Cristiano Ronaldo
When Records Matter More Than Results: The Growing Dilemma Around Cristiano Ronaldo

The scandal surrounding Cristiano Ronaldo after Al-Nassr’s defeat to Al‑Hilal has become a near-perfect reflection of where his career stands today. On one hand, Ronaldo remains an ultra-productive striker who has already scored 959 official goals for club and country and is openly driven by the idea of reaching the mythical 1,000-goal mark. On the other, the question grows louder with every high-profile setback: how much does this obsession with numbers actually help the team — and how much is it about protecting a personal legacy?

The match against Al-Hilal itself was a pressure cooker. Al-Nassr took the lead, Ronaldo once again delivered his contribution in attack, but the game ultimately slipped away in a 1–3 defeat after a red card for the goalkeeper and a series of controversial moments. In that context, Cristiano lost his composure, argued emotionally with the referee and made a gesture that many interpreted as a hint at “robbery” and injustice. Instantly, he placed himself at the centre of a new wave of debate — from possible disciplinary action to broader discussions about whether he now lives in a reality of his own.
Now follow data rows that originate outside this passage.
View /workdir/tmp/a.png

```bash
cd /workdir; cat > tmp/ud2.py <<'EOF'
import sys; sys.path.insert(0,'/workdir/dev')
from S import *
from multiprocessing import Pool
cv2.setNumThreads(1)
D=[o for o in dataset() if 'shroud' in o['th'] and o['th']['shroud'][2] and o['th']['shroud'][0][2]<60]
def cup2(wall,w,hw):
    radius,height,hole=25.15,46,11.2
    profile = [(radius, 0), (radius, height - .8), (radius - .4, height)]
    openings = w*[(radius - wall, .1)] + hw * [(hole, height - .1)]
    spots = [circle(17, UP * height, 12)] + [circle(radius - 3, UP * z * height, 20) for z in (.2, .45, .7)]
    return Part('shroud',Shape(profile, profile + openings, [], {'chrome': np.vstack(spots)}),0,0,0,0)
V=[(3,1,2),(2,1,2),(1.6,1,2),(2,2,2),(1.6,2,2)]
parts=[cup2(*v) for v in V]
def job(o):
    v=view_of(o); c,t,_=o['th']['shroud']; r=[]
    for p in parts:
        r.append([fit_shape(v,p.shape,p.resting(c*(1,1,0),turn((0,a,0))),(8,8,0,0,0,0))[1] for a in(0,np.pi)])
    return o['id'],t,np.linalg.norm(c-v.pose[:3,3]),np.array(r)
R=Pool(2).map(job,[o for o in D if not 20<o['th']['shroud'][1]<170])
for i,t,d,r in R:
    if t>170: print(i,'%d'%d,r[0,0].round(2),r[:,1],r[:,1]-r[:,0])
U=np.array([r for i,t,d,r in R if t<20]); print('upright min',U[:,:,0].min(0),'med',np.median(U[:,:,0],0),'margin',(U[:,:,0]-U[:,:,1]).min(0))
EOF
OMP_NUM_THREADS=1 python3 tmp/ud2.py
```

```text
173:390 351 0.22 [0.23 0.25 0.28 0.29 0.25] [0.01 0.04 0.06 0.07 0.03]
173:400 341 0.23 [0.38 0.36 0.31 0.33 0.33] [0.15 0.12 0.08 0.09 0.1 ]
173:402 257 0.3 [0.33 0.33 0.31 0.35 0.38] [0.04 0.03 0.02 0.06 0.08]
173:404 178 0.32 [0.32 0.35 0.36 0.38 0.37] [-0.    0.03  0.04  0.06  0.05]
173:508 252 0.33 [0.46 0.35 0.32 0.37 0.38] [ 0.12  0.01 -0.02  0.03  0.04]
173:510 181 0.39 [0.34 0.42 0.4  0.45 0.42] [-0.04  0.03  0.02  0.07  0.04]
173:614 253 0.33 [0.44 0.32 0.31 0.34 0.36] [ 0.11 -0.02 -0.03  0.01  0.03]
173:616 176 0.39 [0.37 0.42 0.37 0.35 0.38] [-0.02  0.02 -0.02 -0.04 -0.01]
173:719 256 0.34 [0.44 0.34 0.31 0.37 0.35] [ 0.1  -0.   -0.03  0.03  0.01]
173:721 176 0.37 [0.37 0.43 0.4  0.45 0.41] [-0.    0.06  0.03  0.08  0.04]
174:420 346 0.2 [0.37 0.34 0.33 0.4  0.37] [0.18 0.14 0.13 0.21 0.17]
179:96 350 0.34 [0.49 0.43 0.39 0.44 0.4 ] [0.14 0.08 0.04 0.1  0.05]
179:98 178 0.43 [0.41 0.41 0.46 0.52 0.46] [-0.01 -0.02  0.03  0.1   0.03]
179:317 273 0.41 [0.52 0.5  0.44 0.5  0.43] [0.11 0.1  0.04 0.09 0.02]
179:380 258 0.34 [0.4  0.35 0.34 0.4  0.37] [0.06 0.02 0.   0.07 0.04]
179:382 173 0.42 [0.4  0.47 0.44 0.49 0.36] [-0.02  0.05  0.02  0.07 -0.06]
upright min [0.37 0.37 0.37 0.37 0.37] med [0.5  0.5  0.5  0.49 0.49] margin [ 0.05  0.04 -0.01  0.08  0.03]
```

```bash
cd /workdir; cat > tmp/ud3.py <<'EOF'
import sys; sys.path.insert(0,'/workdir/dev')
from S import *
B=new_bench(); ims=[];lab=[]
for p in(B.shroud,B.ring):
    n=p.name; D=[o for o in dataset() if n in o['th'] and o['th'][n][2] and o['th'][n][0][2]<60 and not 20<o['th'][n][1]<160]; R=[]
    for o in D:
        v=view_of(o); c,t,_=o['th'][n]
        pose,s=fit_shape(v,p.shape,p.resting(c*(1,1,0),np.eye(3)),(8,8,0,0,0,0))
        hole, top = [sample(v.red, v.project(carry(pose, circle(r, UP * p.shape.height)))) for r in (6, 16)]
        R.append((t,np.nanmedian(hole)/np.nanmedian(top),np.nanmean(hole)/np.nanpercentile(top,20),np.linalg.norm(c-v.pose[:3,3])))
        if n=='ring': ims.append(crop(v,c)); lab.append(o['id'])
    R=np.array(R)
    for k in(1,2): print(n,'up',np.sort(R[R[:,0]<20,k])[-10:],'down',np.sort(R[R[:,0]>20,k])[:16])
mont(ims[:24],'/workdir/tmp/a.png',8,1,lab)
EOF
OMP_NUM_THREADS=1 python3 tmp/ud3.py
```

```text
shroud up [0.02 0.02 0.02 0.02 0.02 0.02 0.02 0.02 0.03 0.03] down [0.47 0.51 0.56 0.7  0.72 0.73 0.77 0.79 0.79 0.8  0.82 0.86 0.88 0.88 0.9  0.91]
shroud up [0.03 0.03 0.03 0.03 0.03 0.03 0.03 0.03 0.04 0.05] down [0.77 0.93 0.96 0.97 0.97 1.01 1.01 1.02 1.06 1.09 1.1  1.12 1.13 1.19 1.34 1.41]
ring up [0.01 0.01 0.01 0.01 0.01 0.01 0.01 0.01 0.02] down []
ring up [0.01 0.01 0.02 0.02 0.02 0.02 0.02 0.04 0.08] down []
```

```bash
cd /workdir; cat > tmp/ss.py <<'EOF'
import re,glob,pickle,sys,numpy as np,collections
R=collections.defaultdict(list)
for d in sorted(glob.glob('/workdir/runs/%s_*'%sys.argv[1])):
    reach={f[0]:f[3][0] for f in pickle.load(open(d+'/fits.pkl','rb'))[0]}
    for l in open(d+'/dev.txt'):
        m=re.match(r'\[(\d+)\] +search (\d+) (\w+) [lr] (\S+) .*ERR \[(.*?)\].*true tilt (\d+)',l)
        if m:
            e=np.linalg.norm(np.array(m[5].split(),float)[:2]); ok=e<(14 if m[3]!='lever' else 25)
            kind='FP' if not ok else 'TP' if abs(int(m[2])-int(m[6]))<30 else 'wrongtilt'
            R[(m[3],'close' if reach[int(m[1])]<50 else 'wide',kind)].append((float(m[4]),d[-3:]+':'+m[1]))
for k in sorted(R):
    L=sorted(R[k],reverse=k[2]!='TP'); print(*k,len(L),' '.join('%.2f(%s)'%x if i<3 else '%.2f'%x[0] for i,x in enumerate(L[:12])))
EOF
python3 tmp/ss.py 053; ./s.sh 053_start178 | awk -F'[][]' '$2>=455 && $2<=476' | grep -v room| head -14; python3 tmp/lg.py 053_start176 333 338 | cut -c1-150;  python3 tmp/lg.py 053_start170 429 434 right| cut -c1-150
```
From the outside, it looks as if every dropped point is not just a blow to the league table, but a missed opportunity to edge closer to yet another personal milestone.

There is, however, an important nuance. It would be unfair to say that Al-Nassr have been completely empty-handed with Ronaldo. The club has already lifted an international competition — the Arab Club Champions Cup — with Cristiano scoring in the decisive match and dragging the team through on individual brilliance. Yet if we look at the main benchmark of success for the project — domestic dominance in the Saudi Pro League — the picture is far darker. The title has been claimed not only by Al-Hilal and their star-studded squad, but also by Al‑Ittihad, where Ronaldo’s former Real Madrid teammate Karim Benzema has added both quality and status in attack. Symbolically, it feels as though Benzema has taken back part of the spotlight. When the title race reaches its decisive phase, these rivals are the ones out in front, while Al-Nassr — despite having the biggest superstar of them all — slide into the role of a perpetual contender.

Against the backdrop of the number 959 — colossal even by the standards of football’s greatest goalscorers — it becomes increasingly clear that late-career Ronaldo is running a personal marathon. The 1,000-goal target is no longer just an ambition; it is close to an obsession. He pursues it through maximum physical load, a league with a packed calendar, and constant focus on finishing every attacking move. Inevitably, this reshapes Al-Nassr around one man. Too often, the team’s first instinct is to funnel the ball to Cristiano rather than search for more flexible solutions. While he keeps scoring, the model appears to work. But once opponents manage to neutralise him, or matches are decided by structure and system rather than flashes of individual brilliance, the fragility of that approach is exposed.

From the owners’ perspective, the situation is deeply ambiguous. From a business standpoint, the money invested in Ronaldo — including his lifestyle and conditions in Saudi Arabia — has already paid off in media terms. Interest in the league has surged, broadcasts and social media engagement have exploded, and the country has enjoyed a major tourism and image boost. Ronaldo remains a global magnet who sells not just football, but the very idea of Saudi Arabia as a new destination for the world’s biggest stars. Yet sporting logic demands a simpler answer: where is the league title? When will the millions, the records and the noise translate into a concrete result in the Saudi Pro League? Without an SPL trophy, the project increasingly resembles a showroom — expensive, dazzling, but hollow at its core.

It is easy to imagine tougher conversations already taking place behind closed doors. The leadership wants to keep using the Ronaldo brand to elevate the league, but at the same time they are likely demanding that the sporting department, coaches and recruitment staff build more than a system designed purely around a 40-year-old striker. What they need is a structure capable of winning trophies. For now, the reality is stark: Cristiano Ronaldo marches confidently towards 1,000 goals, living by his own personal objectives, while Al-Nassr remain in the shadow of rivals for whom trophies are not a dream, but a habit.